Não se trata de proteger a prerrogativa parlamentar, mas de criar uma "impunidade ampla, geral e irrestrita", como bem aponta a crítica mais lúcida. É uma usurpação de competências do Judiciário, uma clara interferência em sua independência, e um recado inequívoco de que, para essa casta, a lei é um detalhe, não um princípio.
A indignação do deputado Ivan Valente (PSOL-SP) é a indignação que deveria ser de todos nós: "Isso aqui é uma desmoralização do Parlamento brasileiro.

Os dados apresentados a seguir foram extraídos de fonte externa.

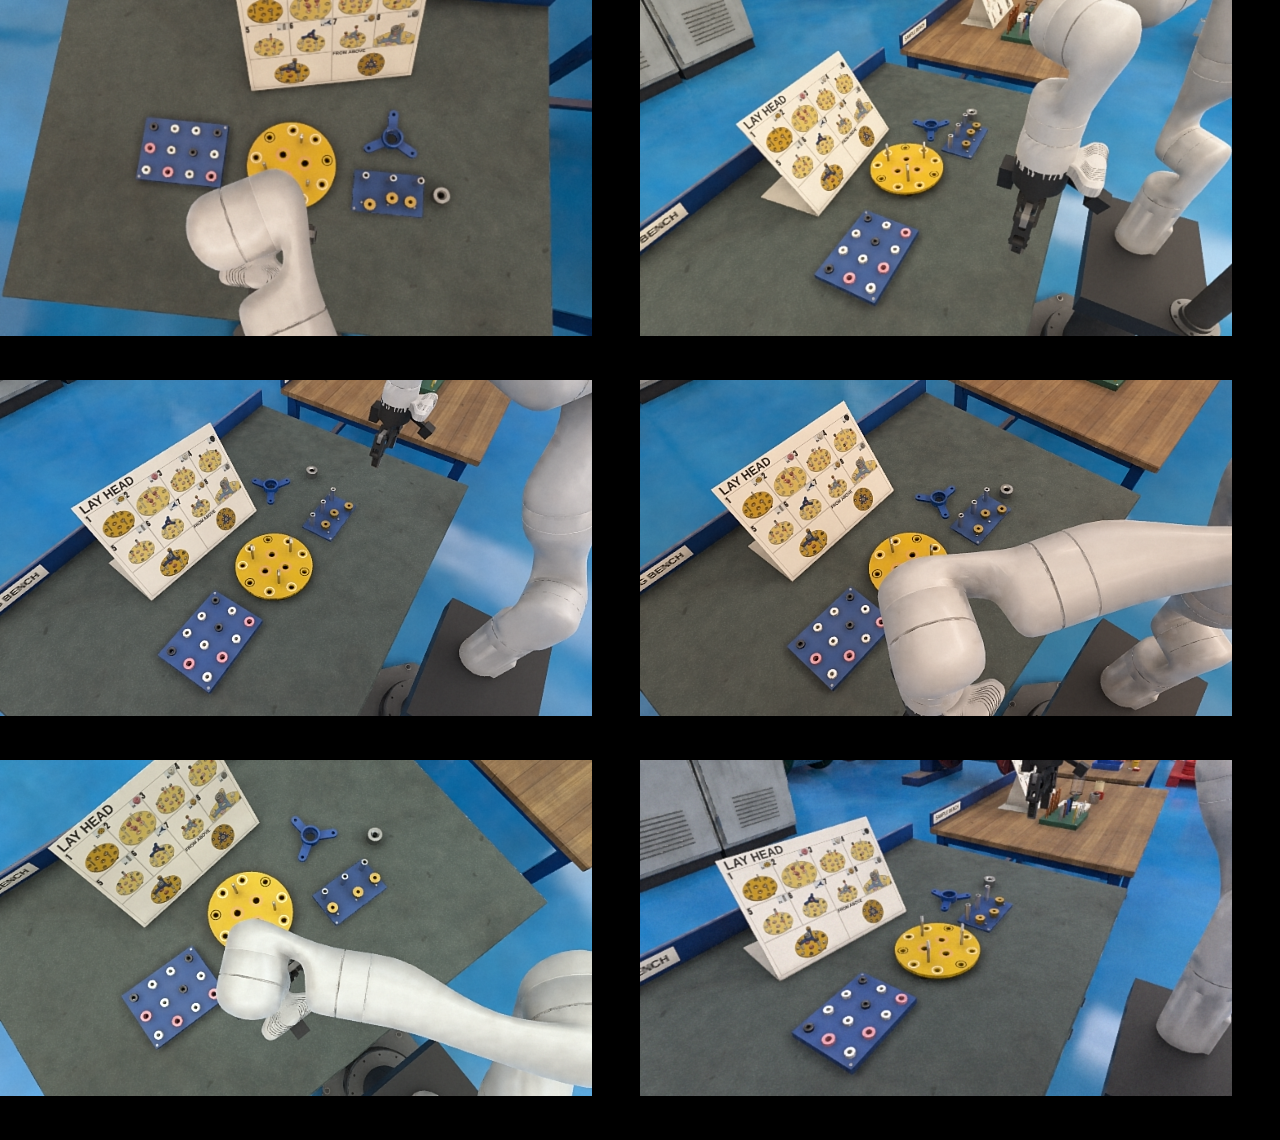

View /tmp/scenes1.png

Está voltando o voto secreto e a forma como vamos dar ao Poder Legislativo de anular o Judiciário, chantagear o Executivo e torná-lo o Poder, por excelência, no semipresidencialismo". Sua colega Sâmia Bomfim complementa: "isso aqui é praticamente a Câmara secreta, porque o orçamento é secreto, o voto, querem que seja secreto. Só o que não é secreto é a falta de vergonha na cara". E não há como discordar.
O presidente da Comissão de Constituição e Justiça (CCJ) do Senado, Otto Alencar (PSD-BA), demonstra a repulsa que ainda habita alguns setores: "A repulsa à PEC da Blindagem está estampada nos olhos surpresos do povo, mas a Câmara dos Deputados se esforça a não enxergar. Tenho posição contrária". Que essa repulsa se traduza em uma barreira intransponível no Senado.
A aprovação da PEC da Blindagem não é um incidente isolado; é um sintoma alarmante de uma patologia política que se aprofunda. É a institucionalização da desfaçatez, a anistia prévia para os maus feitos, e o atestado de óbito para a tão sonhada igualdade perante a lei. A população brasileira não pode se calar diante dessa bandalheira desavergonhada. É preciso que a sociedade, a imprensa livre e todos aqueles que ainda acreditam nos princípios democráticos se levantem e exijam o que lhes é de direito: uma justiça que seja cega para o poder, e não complacente com ele.